Neo-Glykoproteine

  Neo-Glykoprotein L. & F. Biomaterialien

Zur multivalenten Präsentation von Glykanen werden gewöhnliche, nicht-glykosylierte Serumproteine (z.B. bovines Serumalbumin, BSA) als Plattform benutzt. In einem 2-stufigen Prozess werden die funktionellen Gruppen der Aminosäurenseitenketten (zum Beispiel NH2-) gezielt mit zuvor synthetisierten Glykanen kovalent verbunden. Die Konjugation erfolgt unter milden Bedingungen, d.h. in wässrigem Milieu und bei Raumtemperatur, ohne die Protein- oder Glykanstruktur zu beeinträchtigen. Die Analyse der künstlich glykosylierten Proteine, sog. Neo-Glykoproteine, erfolgt durch einen eigens entwickelten biochemischen Assay (TNBS Assay) oder durch Gelelektrophorese (S. Böcker et al. (2015)).
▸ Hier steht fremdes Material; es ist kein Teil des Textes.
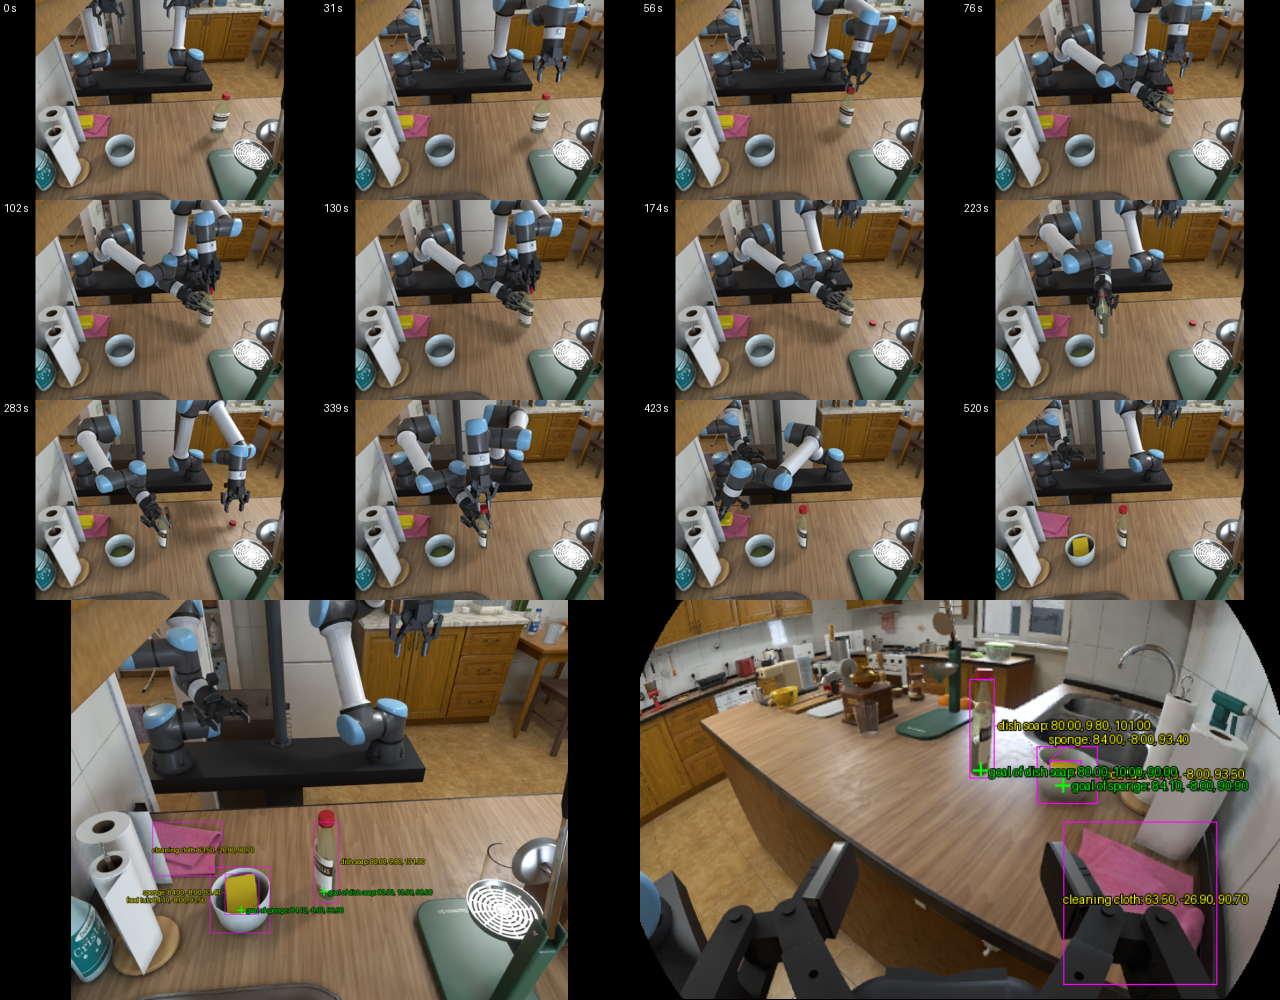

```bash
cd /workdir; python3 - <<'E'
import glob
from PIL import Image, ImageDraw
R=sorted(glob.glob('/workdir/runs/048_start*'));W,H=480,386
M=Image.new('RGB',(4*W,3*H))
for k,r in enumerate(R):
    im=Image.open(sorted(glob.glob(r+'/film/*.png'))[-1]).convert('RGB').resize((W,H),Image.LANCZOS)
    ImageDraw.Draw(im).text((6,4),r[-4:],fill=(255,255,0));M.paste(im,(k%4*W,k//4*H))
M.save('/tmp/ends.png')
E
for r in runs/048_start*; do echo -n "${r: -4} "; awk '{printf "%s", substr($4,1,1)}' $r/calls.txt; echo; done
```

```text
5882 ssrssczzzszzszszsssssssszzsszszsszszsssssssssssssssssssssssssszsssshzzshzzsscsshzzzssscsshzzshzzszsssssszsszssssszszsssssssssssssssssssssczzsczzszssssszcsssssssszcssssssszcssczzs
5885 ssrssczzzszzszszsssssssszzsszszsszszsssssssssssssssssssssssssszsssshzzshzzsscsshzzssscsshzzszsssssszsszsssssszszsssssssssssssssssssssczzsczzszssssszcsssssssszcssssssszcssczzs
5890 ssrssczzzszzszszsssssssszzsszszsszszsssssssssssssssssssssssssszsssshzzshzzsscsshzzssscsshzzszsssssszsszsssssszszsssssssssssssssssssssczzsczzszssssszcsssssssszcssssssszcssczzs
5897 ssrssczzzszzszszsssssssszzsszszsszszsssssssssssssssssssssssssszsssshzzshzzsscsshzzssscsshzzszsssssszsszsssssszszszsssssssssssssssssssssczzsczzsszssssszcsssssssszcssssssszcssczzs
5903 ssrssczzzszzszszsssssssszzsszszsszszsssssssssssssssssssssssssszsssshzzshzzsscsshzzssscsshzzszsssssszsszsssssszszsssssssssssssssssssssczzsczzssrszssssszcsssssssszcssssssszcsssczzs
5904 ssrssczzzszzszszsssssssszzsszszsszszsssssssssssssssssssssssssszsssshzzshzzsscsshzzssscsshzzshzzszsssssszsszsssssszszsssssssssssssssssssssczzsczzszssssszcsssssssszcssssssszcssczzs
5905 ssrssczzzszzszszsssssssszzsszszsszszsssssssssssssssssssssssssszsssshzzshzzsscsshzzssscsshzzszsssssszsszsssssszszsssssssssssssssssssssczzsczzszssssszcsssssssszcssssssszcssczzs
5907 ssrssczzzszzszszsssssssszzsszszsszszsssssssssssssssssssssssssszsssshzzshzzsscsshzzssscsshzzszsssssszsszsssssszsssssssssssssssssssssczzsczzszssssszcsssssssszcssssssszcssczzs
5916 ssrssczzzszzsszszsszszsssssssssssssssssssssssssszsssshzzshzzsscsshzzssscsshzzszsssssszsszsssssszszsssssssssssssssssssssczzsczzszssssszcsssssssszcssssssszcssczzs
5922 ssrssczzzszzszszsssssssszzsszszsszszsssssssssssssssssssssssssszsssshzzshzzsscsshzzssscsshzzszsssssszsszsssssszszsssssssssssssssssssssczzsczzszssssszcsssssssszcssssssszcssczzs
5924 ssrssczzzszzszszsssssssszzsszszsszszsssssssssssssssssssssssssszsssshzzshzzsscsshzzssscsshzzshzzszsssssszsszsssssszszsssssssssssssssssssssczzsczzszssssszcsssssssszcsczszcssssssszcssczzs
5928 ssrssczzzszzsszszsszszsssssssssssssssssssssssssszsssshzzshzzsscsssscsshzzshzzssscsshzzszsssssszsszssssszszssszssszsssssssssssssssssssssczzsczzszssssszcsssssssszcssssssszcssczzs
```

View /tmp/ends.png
Die Art und Anzahl der konjugierten Glykaneinheiten pro Proteinmolekül (Modifikationsdichte) sind steuerbar, wodurch die Interaktionsstärke für bestimmte Lektine eingestellt werden kann. Neo-Glykoproteine werden von Galektinen und bakterielle Toxinen erkannt, während die Bindungsstärke gegenüber monovalenten Liganden durch Multivalenzeffekte um ein Vielfaches höher liegt.